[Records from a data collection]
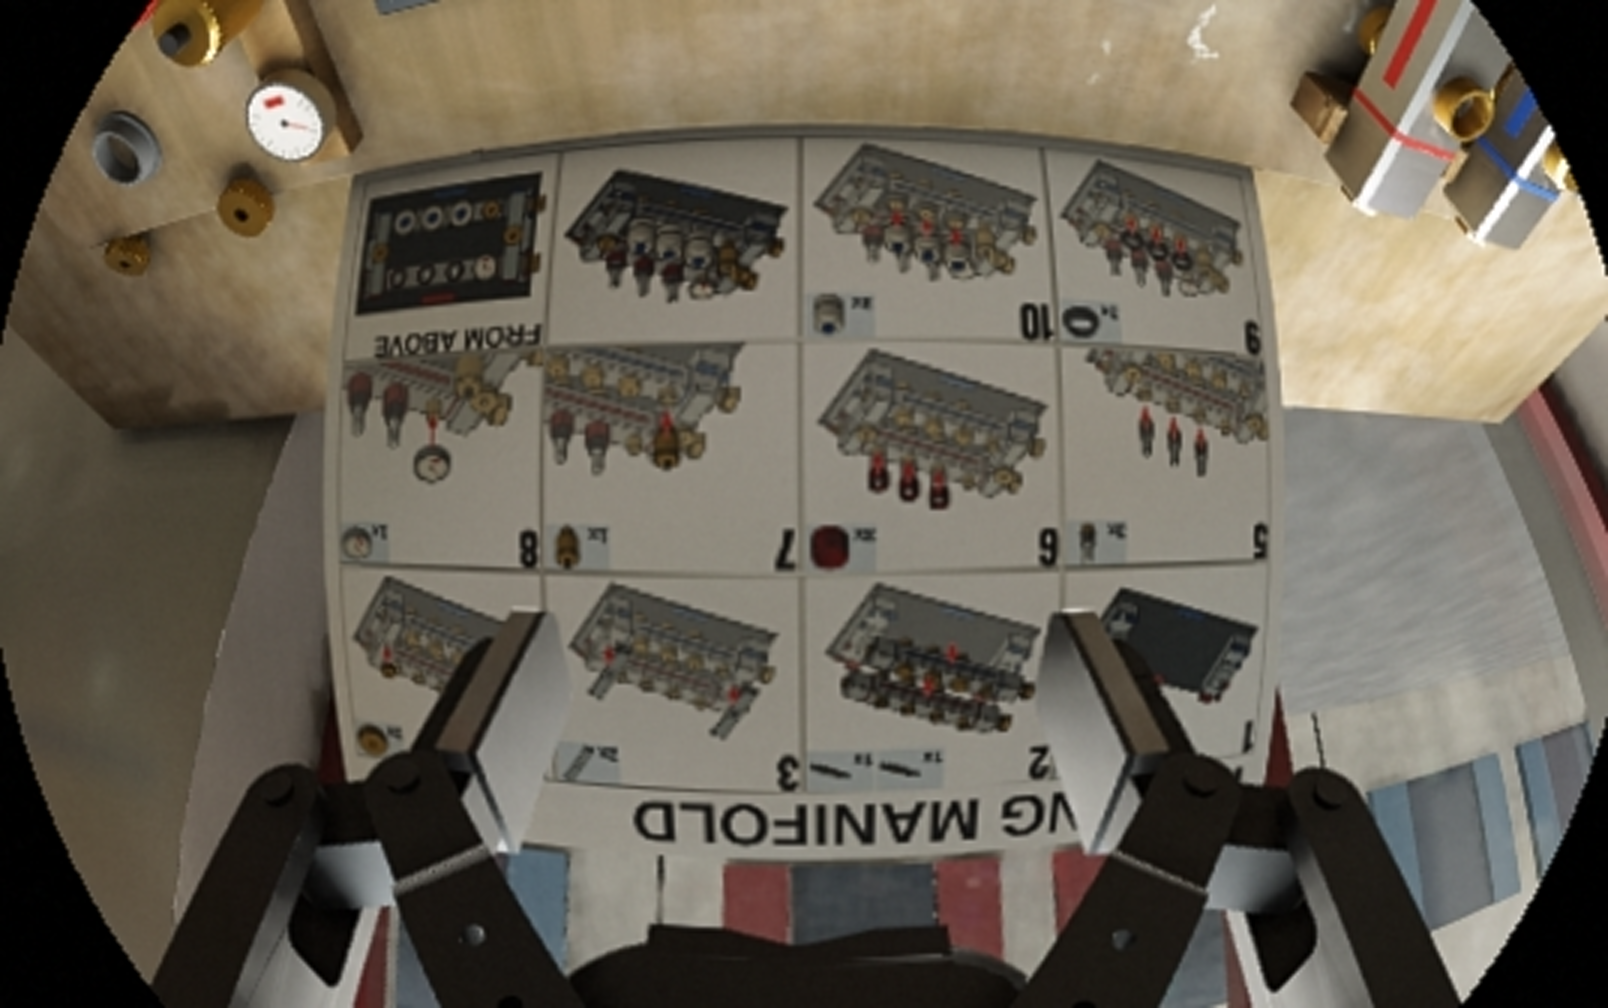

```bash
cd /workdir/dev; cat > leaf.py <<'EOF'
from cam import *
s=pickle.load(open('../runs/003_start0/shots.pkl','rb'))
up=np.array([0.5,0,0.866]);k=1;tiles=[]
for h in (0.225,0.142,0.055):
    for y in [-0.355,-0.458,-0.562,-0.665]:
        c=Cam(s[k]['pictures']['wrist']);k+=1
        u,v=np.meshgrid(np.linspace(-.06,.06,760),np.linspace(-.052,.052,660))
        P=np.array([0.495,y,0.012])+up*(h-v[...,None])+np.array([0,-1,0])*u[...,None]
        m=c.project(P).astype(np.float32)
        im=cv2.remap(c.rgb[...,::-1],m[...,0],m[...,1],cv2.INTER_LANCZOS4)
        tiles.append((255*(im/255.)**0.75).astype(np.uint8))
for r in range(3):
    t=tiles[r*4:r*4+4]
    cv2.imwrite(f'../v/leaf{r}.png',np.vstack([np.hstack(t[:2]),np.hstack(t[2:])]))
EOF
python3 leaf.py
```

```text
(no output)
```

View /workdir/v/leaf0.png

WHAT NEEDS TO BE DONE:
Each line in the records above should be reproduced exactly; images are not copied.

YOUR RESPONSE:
```bash
cd /workdir/dev; cat > leaf.py <<'EOF'
from cam import *
s=pickle.load(open('../runs/003_start0/shots.pkl','rb'))
up=np.array([0.5,0,0.866]);k=1;tiles=[]
for h in (0.225,0.142,0.055):
    for y in [-0.355,-0.458,-0.562,-0.665]:
        c=Cam(s[k]['pictures']['wrist']);k+=1
        u,v=np.meshgrid(np.linspace(-.06,.06,760),np.linspace(-.052,.052,660))
        P=np.array([0.495,y,0.012])+up*(h-v[...,None])+np.array([0,-1,0])*u[...,None]
        m=c.project(P).astype(np.float32)
        im=cv2.remap(c.rgb[...,::-1],m[...,0],m[...,1],cv2.INTER_LANCZOS4)
        tiles.append((255*(im/255.)**0.75).astype(np.uint8))
for r in range(3):
    t=tiles[r*4:r*4+4]
    cv2.imwrite(f'../v/leaf{r}.png',np.vstack([np.hstack(t[:2]),np.hstack(t[2:])]))
EOF
python3 leaf.py
```

```text
(no output)
```

View /workdir/v/leaf0.png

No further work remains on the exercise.